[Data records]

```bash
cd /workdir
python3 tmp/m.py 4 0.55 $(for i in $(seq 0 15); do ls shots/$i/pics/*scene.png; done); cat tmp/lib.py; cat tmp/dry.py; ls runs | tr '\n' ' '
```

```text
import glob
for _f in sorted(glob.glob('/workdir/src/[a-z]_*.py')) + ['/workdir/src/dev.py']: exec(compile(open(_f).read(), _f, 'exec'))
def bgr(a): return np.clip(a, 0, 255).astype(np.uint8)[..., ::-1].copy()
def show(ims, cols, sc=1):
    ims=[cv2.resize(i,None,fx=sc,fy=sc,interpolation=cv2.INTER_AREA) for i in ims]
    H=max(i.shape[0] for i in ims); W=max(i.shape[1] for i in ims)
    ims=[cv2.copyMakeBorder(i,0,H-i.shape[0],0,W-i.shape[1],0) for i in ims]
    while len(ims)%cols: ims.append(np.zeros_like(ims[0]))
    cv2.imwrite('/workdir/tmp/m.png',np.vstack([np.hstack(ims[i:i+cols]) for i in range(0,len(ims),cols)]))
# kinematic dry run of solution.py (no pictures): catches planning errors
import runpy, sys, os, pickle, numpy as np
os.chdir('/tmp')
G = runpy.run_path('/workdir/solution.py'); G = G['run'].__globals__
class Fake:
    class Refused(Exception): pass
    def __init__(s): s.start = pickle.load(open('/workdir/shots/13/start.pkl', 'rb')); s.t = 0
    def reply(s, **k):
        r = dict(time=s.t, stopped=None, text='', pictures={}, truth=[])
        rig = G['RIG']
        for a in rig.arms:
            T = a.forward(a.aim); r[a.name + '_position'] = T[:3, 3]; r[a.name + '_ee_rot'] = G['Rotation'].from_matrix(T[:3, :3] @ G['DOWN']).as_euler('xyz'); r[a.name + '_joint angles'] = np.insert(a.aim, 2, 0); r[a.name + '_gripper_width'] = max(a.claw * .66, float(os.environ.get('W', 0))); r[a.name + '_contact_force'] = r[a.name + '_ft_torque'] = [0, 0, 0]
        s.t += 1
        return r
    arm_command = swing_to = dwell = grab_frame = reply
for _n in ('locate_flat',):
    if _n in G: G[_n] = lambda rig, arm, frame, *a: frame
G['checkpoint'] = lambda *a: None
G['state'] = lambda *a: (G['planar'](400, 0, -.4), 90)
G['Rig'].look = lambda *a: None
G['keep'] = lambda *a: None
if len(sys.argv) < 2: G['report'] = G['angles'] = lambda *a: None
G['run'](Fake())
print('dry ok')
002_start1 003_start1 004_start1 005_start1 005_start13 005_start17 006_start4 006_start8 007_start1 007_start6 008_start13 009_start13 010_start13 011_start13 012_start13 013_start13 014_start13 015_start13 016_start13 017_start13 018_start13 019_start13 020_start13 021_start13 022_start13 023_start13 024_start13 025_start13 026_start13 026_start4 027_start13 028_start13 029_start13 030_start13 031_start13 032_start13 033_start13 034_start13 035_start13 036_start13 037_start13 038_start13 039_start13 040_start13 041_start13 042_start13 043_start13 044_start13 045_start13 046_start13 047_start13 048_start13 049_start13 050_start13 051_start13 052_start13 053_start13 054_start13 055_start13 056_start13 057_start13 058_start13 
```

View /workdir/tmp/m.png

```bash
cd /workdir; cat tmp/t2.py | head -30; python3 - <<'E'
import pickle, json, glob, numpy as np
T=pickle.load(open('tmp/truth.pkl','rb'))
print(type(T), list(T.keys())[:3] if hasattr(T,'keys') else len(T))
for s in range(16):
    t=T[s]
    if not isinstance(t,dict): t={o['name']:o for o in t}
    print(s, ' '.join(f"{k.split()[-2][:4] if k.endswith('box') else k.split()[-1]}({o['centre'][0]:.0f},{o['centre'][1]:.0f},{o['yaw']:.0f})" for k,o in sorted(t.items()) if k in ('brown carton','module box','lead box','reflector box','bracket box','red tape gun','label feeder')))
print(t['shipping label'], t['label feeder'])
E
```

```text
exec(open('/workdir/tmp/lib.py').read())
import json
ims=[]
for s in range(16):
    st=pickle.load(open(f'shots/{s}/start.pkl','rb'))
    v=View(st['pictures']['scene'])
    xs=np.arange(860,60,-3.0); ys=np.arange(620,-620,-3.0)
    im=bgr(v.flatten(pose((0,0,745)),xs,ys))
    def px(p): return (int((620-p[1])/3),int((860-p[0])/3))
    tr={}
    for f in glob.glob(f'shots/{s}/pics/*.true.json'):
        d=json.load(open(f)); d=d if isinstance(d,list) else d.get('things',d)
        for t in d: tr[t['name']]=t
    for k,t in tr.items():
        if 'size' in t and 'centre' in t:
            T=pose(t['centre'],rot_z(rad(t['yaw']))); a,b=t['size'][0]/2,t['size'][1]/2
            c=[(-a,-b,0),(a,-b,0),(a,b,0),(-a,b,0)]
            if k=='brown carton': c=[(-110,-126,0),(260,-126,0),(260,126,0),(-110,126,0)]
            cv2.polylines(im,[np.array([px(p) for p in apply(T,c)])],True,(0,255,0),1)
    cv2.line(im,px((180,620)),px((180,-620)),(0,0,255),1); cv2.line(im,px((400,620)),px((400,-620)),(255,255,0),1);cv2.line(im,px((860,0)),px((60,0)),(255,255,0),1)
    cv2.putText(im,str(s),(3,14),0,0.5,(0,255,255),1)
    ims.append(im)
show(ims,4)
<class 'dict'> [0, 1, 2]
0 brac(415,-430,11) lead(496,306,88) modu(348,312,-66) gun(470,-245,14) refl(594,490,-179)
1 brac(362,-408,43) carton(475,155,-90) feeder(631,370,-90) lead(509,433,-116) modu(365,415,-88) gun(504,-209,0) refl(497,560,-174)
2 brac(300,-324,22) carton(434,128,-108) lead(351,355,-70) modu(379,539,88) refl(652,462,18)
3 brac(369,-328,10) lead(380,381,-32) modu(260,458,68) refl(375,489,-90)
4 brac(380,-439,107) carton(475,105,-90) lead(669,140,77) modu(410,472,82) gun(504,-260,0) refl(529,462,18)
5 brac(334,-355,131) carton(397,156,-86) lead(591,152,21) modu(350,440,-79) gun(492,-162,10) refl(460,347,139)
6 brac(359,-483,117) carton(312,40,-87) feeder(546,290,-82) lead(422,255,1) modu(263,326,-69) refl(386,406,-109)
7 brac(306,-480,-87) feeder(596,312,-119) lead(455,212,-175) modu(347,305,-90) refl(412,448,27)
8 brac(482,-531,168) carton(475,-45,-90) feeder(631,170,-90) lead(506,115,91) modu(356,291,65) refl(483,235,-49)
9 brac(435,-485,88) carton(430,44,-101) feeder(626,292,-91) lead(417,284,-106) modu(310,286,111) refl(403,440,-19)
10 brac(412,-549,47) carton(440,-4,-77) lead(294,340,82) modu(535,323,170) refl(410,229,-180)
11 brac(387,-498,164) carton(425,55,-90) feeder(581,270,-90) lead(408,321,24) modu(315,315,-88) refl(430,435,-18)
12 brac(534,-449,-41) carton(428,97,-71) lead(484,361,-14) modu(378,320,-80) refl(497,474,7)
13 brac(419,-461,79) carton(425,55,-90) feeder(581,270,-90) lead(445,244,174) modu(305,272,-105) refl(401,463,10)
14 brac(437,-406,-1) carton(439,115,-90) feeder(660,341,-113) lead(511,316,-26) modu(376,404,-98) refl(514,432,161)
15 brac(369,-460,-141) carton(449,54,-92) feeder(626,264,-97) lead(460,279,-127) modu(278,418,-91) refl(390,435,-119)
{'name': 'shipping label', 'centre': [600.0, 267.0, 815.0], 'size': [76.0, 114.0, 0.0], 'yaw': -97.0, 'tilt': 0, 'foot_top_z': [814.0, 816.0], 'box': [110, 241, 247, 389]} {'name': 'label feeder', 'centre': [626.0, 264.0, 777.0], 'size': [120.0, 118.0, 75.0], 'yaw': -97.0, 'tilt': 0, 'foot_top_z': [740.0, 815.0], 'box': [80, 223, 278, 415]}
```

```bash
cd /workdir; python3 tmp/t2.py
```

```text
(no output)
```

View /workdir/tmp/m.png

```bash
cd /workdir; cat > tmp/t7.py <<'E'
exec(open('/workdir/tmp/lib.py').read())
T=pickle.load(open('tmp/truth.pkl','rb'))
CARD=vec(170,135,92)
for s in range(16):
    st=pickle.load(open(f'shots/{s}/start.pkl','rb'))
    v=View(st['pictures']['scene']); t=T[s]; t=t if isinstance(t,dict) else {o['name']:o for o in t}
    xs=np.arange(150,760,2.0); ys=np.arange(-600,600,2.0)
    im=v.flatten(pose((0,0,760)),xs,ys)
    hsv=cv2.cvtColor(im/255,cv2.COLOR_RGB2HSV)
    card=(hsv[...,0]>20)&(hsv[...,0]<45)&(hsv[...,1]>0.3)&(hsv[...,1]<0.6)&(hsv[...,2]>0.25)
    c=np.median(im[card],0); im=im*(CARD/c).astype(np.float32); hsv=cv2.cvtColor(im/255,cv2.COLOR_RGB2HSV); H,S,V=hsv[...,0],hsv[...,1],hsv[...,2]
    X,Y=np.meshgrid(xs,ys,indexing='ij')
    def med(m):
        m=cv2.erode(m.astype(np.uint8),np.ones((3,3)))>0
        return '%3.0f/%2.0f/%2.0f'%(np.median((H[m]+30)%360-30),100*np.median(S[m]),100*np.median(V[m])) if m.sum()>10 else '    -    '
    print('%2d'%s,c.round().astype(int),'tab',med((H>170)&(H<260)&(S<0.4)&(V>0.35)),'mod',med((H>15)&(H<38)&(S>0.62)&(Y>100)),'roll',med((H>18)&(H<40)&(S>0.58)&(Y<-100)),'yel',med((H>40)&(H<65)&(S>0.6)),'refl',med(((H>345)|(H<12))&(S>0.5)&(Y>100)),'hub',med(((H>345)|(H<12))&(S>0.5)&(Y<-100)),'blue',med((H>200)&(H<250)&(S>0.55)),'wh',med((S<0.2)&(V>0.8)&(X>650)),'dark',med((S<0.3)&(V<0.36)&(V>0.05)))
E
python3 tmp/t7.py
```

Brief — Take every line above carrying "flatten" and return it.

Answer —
    im=bgr(v.flatten(pose((0,0,745)),xs,ys))
    im=v.flatten(pose((0,0,760)),xs,ys)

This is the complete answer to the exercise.